11 This risk, while perhaps reduced by the doubts expressed in Prince Edward school Foundation v. United States, 101 S.Ct. 1408 (1981) (Rehnquist, J., joined by Stewart and Powell, JJ., dissenting from denial of certiorari), obviously remains considerable.

12 See Tribe, "Jurisdictional Gerrymandering: Zoning Disfavored Rights Out of the Federal Courts," 16 Harv. Civ. Rts-Civ. Lib. L. Rev. 129 (1981).

IV. Conclusions

It would appear that the Attorney General, and indeed the President himself, owe Congress and this Committee an accounting-not only for their proposed expenditure of federal tax revenues, collected from black and white taxpayers alike, to support racially discriminatory schools, but also for their ongoing deployment of tax dollars in a campaign calculated to conceal awkward truths about the state of the applicable law, and to obstruct judicial clarification by steps as extreme as misleading the United States Supreme Court about key facts bearing on the Court's jurisdiction to provide such clarification in a pending case.
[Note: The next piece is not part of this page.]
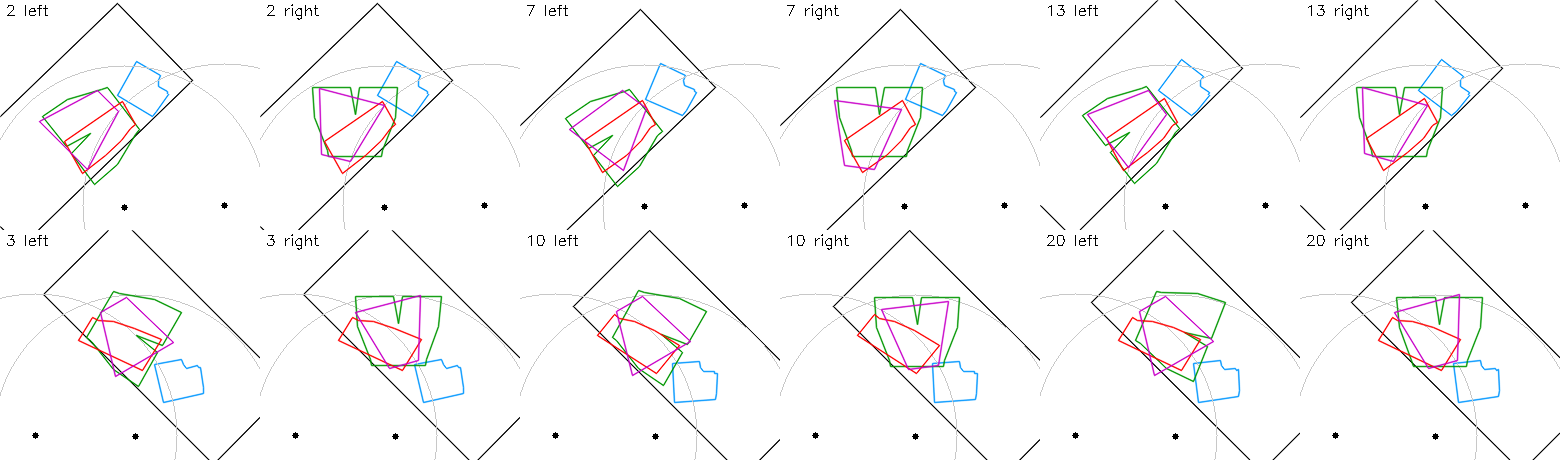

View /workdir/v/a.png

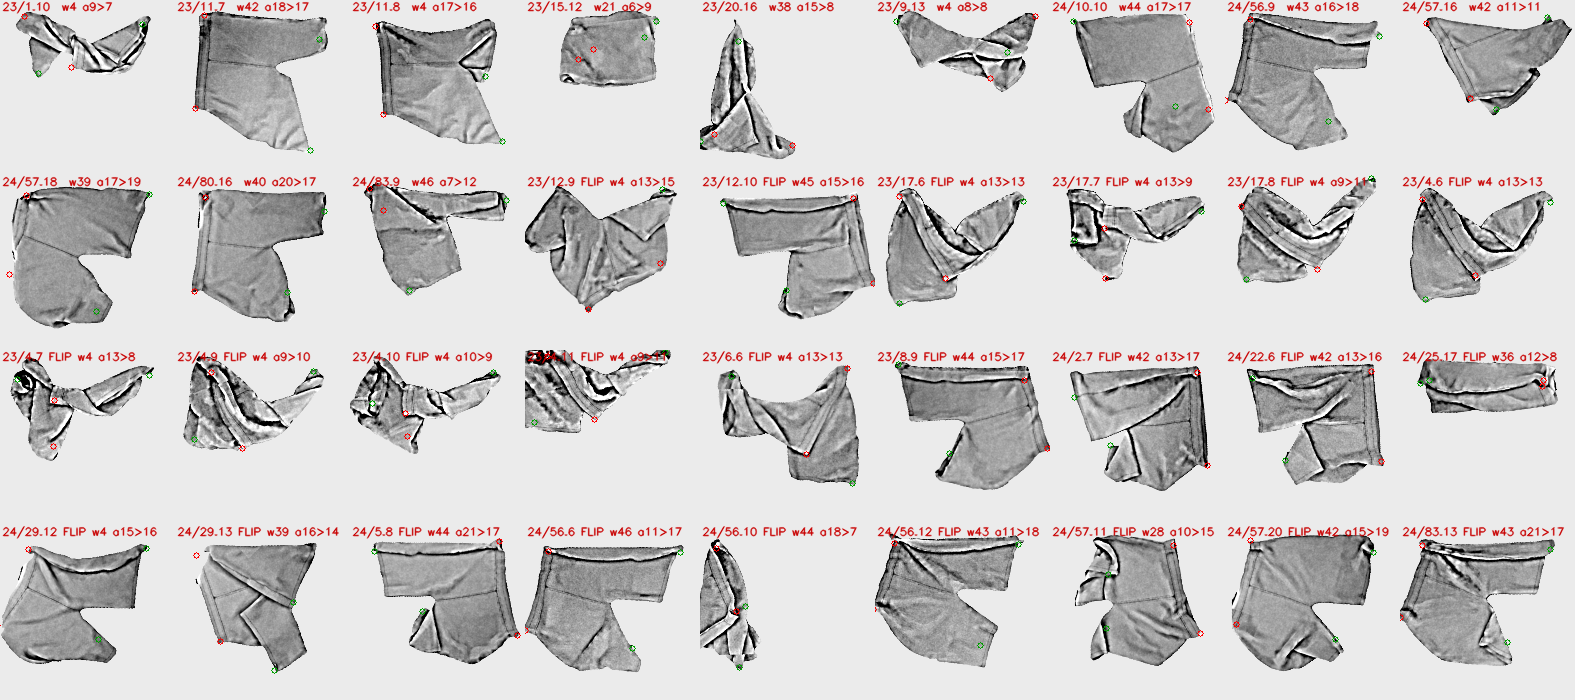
If the Ways and Means Committee shares my conclusion that the problem exposed by the Administration's recent actions is less one of tax policy than one of ethics of cynical disregard for truth, calculated defiance of law, and callous disrespect for the equal dignity of all citizens-then this Committee might well urge the appropriate bodies in the House to set in motion a full-scale investigation into how such breaches of constitutional duty came to pass-and into the remedies Congress might most appropriately invoke.

SUPPLEMENTARY STATEMENT OF PROF. LAURENCE H. TRIBE ON THE "CONCURRENT
RESOLUTION" COMPROMISE TO THE TAX-EXEMPTION FIASCO

The currently emerging "compromise" of a Concurrent Resolution retroactively ratifying or approving the decade-old IRS practice of denying favored tax status to schools that engage in racial discrimination is constitutionally doubtful and would indeed be dangerous.

1. Under Article I, Section 7, Clause 3 of the Constitution, a Resolution that is neither signed by the President nor passed over his veto cannot have the effect of legislation. The Constitution gives Congress only one way to make laws; expressing the "sense" of the House and/or the Senate is not it.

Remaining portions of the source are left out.